The SEC isn’t afraid of tackling the decentralized side of crypto either, demonstrated by the charges it brought against Avraham Eisenberg on Friday after the securities regulator said Eisenberg stole $116 million from the DeFi platform Mango Markets.
And the SEC isn’t alone, with the U.S. Department of Justice’s announcement of an announcement leading to speculation Binance may be on the receiving end of some enforcement action. In the end, “B” was for Bitzlato, with the little-known Hong Kong-registered exchange accused of transmitting $700 million in illicit finds. Crypto Twitter ridiculed the DOJ given a perceived lack of intervention against more high-profile cases like FTX and Celsius.
However, others suggested the Bitzlato action could merely be a stepping stone, with the DOJ quietly working on larger crypto enforcement cases.
Optimism outpacing Arbitrum was one of the key narratives picked up on by the crypto community last week, with transaction counts between the Layer 2 rivals diverging dramatically. However, following the end of Optimism Quests (educational tasks and quizzes to earn commemorative NFTs) on Jan. 17, that divergence is retracing. Optimism also still lags behind Arbitrum by the total value of assets on the protocol, holding $636.6 million compared to the $1.1 billion on Arbitrum.
Unlike Arbitrum, Optimism has already released its native OP token, up more than 150% in January, with some of Optimism’s ecosystem tokens up over 200% year-to-date. Since launching its V2 derivatives platform on Optimism, Synthetix has also benefited from the ecosystem, with its daily users doubling as the Layer 2 overtook Ethereum as Synthetix’s main hub.

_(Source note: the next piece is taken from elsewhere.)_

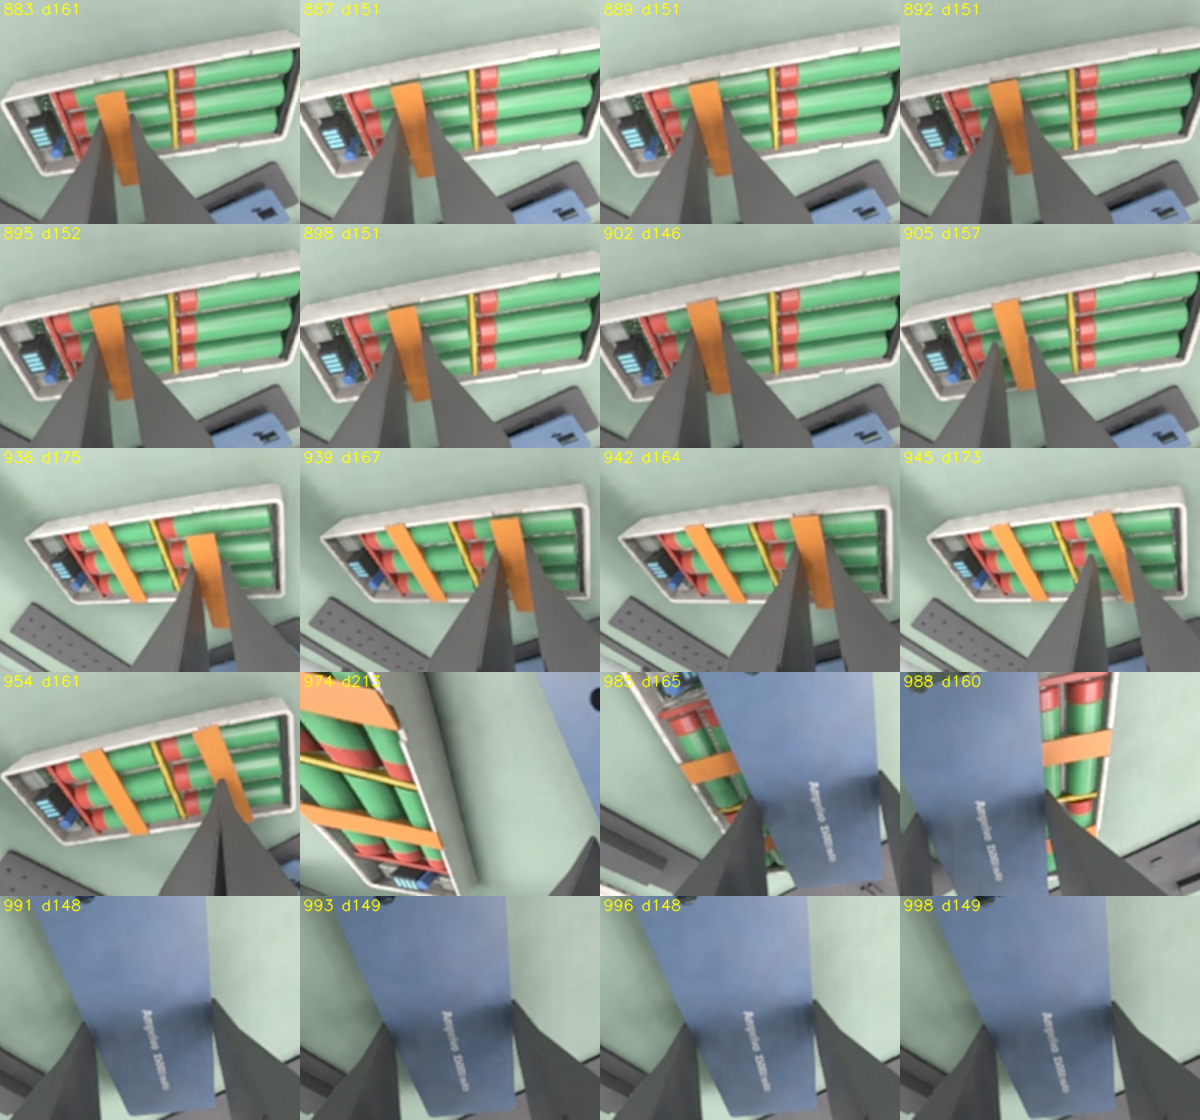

Layer 2s are just one area of interest with investors looking for high-beta exposure to the Ethereum ecosystem. Tokens underlying liquid staking derivative (LSD) protocols such as Lido (LDO) and Rocket Pool (RPL) also performed well following a week where they were integrated into the web3 wallet MetaMask. Stablecoin issuer Frax is another project that continues to benefit since launching its own liquid staking derivative. Its FXS governance token is one of the best-performing assets since the FTX-fueled market collapse. Alongside the OP token, LDO, RPL and FRX are among the biggest gainers from the top 100 crypto assets this year.
That particular narrative will likely continue as we get closer to Ethereum’s proposed Shanghai upgrade in March — aiming to deliver the unstaking feature that has been missing from the blockchain since its transition to a proof-of-stake system that culminated in The Merge.
Finally, chatter around bridged BTC on Avalanche also picked up following attractive DeFi yields for the token that saw it surpass the BTC held on Bitcoin’s Lightning Network. It’ll be interesting to see how that trend among the other hot topics continues into the coming week.
Disclaimer: Beginning in 2021, Michael McCaffrey, the former CEO and majority owner of The Block, took a series of loans from founder and former FTX and Alameda CEO Sam Bankman-Fried. McCaffrey resigned from the company in December 2022 after failing to disclose those transactions.